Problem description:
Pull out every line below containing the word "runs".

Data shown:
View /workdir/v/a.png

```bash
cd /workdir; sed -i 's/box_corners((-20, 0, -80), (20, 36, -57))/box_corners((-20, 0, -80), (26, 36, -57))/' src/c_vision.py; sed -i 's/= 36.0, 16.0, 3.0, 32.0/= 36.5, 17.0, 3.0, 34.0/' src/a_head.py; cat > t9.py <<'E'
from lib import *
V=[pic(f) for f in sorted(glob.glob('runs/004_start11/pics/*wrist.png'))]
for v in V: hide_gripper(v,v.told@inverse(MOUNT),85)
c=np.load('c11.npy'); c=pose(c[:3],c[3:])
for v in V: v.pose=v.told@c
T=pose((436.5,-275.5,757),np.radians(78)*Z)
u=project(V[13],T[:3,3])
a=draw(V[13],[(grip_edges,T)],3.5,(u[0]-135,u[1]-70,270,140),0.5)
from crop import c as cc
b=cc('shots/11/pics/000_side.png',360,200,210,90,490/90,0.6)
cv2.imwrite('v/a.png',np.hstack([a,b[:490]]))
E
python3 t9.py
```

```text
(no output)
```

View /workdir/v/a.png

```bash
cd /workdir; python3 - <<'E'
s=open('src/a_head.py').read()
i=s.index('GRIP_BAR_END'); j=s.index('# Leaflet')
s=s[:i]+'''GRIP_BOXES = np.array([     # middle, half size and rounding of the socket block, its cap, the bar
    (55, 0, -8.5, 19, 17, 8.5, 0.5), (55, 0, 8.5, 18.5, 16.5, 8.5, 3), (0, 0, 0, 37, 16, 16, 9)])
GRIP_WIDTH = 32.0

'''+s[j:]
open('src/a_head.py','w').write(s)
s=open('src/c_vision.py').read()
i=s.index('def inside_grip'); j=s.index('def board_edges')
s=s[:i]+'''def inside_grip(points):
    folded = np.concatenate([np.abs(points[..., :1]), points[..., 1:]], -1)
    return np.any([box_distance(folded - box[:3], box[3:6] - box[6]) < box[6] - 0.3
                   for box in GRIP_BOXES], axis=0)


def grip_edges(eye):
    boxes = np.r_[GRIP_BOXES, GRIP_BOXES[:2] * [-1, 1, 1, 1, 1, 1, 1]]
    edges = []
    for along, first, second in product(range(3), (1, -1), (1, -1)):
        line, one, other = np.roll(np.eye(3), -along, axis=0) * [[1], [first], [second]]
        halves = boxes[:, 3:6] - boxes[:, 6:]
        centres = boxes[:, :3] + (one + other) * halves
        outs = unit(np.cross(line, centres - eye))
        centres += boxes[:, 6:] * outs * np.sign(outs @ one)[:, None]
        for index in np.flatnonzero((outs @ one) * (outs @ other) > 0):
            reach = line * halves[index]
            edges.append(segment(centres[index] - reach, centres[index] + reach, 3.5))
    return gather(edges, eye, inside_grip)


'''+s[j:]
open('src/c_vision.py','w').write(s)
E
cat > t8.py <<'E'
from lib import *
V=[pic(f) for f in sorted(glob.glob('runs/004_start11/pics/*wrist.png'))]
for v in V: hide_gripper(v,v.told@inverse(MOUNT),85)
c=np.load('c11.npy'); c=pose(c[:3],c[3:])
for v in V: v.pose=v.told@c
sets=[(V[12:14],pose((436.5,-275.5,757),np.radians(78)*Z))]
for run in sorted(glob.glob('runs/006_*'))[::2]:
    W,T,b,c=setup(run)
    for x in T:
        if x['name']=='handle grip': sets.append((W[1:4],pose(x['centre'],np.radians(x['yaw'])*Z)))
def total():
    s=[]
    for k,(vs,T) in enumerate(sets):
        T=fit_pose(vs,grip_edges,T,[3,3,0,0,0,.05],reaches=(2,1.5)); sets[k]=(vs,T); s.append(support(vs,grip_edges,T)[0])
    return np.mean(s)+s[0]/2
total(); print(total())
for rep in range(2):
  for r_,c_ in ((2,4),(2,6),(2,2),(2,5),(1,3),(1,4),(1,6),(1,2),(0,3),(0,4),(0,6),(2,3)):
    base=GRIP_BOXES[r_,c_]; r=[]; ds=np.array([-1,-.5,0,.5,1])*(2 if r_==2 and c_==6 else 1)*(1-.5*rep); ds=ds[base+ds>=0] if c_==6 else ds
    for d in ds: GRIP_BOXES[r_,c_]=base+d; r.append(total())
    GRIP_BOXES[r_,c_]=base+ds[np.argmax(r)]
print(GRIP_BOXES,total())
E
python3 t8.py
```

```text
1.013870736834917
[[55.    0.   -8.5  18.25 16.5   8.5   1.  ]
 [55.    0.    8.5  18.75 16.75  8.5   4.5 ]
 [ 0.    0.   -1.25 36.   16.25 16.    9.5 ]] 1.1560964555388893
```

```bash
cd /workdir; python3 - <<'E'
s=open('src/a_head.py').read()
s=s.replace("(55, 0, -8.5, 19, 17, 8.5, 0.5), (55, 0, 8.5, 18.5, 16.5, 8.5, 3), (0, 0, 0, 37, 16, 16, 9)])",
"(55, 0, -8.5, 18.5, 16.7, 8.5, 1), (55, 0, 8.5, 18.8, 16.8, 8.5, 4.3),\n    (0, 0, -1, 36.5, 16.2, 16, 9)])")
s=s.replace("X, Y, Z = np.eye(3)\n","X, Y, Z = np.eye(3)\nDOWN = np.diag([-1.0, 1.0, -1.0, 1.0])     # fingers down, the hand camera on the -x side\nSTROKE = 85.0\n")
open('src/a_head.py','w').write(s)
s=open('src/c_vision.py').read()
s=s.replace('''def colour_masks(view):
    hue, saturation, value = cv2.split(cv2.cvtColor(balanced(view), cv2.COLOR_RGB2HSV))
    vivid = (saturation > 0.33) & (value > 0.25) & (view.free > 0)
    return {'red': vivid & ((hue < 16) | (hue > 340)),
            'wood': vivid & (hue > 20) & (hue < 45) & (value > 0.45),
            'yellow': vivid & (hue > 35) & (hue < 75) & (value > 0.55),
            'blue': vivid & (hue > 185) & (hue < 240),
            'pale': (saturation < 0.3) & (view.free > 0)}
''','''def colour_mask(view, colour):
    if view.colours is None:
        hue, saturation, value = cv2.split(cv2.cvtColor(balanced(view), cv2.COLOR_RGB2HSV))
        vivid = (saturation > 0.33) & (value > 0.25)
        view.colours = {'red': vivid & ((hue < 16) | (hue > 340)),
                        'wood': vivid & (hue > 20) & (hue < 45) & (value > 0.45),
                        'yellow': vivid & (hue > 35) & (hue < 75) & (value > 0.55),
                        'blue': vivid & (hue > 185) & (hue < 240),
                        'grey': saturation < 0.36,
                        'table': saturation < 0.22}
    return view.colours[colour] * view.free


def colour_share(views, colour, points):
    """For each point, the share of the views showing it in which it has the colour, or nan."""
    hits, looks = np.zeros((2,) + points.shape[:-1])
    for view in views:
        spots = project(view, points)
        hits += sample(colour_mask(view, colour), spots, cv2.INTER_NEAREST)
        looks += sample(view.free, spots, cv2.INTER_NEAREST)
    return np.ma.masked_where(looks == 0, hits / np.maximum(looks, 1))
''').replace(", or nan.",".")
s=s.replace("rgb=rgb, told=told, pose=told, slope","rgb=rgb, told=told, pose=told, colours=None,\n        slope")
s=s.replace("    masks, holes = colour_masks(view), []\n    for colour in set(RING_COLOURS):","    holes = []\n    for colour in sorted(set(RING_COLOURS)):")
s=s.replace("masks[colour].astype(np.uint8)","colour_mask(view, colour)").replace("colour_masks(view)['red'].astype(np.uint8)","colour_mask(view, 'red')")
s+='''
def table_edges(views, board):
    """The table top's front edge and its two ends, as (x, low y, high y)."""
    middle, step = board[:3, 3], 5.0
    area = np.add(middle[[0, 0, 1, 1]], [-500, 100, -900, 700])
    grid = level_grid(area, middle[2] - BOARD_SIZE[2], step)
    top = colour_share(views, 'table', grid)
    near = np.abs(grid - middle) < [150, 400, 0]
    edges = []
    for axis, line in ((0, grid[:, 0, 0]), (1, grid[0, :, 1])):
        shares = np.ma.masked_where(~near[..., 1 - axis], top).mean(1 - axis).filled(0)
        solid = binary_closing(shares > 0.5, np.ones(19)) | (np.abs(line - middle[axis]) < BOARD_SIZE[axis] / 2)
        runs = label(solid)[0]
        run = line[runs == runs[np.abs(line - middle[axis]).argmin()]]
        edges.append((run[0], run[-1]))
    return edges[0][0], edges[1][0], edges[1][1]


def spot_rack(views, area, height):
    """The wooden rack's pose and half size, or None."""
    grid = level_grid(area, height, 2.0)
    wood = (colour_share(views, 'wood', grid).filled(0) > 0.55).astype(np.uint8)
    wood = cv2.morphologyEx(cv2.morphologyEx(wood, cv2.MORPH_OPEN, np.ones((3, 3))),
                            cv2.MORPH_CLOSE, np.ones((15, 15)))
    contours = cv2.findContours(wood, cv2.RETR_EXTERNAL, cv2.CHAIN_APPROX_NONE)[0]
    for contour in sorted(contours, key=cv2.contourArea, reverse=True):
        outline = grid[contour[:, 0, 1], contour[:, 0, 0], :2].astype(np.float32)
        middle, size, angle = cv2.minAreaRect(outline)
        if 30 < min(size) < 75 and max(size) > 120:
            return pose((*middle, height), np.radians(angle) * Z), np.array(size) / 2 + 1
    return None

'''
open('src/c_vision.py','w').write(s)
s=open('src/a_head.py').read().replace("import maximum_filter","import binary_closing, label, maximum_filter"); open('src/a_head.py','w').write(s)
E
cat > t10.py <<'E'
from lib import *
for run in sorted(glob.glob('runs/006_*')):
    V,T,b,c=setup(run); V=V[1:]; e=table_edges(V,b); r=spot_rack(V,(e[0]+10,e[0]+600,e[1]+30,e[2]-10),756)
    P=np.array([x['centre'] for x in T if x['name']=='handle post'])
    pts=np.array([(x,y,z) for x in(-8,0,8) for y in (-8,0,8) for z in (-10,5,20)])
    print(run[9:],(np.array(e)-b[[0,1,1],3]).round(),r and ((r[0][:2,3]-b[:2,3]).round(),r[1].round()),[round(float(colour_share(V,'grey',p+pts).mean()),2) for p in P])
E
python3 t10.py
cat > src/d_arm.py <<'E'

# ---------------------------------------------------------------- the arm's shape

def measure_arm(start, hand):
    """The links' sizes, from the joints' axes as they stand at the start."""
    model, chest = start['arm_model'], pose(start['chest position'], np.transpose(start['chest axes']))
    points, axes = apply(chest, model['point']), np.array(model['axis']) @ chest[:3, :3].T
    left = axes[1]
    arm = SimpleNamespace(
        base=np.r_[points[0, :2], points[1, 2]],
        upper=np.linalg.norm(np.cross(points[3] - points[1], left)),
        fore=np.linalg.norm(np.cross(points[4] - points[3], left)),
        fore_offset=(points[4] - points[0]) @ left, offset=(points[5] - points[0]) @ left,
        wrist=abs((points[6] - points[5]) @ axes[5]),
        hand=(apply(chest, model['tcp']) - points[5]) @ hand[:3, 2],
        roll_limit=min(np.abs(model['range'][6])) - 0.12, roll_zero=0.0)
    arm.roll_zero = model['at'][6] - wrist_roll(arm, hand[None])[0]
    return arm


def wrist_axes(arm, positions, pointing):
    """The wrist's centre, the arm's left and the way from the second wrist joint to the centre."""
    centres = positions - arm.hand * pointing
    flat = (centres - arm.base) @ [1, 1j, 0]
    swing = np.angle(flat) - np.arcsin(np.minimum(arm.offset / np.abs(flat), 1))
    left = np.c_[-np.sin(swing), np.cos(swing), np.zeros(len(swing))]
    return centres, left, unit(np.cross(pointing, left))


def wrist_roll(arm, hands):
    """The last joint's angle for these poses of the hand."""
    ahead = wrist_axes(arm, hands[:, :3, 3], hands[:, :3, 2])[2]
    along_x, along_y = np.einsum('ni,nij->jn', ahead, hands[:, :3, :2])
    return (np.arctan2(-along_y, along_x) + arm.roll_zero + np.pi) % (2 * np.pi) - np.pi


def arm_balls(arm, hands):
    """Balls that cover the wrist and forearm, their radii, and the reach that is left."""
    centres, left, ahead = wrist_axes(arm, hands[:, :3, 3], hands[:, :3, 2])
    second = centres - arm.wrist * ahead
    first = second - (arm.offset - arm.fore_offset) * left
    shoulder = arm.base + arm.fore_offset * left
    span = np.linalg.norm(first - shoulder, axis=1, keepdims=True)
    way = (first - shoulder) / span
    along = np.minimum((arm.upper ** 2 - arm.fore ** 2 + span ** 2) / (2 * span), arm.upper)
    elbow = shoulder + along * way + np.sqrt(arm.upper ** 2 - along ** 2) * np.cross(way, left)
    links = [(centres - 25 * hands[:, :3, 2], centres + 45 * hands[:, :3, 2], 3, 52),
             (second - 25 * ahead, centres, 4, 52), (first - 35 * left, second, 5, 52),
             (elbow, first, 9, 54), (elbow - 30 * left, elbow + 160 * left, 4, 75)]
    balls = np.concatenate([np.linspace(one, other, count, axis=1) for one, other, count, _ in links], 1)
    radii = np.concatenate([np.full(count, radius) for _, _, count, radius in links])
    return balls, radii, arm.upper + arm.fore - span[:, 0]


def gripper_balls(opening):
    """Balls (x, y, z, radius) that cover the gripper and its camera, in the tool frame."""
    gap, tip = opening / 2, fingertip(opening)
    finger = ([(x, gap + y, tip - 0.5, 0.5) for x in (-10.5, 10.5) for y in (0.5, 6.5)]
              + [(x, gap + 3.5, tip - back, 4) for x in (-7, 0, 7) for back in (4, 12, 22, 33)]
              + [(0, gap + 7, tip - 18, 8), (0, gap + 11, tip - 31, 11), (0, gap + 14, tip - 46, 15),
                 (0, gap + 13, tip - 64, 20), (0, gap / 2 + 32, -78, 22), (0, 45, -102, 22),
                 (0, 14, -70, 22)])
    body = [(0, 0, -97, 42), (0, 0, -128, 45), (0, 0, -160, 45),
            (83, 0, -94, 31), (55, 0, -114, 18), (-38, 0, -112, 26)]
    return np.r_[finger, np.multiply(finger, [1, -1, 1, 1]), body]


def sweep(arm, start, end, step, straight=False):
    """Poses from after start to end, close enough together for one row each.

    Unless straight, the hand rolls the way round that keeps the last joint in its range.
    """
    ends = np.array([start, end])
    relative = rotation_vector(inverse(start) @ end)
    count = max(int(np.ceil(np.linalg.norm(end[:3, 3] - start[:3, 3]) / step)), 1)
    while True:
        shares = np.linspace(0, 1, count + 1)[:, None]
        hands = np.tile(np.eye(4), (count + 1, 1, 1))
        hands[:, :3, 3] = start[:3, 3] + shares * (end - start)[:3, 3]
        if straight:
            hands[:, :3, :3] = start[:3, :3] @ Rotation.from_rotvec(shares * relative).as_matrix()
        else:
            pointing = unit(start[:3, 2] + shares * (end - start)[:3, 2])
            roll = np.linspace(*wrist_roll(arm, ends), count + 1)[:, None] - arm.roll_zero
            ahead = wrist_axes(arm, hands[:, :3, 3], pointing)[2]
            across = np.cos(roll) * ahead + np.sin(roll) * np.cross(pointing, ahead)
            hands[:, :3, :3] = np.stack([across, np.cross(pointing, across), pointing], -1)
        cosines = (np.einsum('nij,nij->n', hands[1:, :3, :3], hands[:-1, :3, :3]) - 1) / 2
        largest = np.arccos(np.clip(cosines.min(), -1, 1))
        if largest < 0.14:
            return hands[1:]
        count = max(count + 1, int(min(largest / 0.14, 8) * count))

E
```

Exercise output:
V=[pic(f) for f in sorted(glob.glob('runs/004_start11/pics/*wrist.png'))]
V=[pic(f) for f in sorted(glob.glob('runs/004_start11/pics/*wrist.png'))]
for run in sorted(glob.glob('runs/006_*'))[::2]:
        runs = label(solid)[0]
        run = line[runs == runs[np.abs(line - middle[axis]).argmin()]]
for run in sorted(glob.glob('runs/006_*')):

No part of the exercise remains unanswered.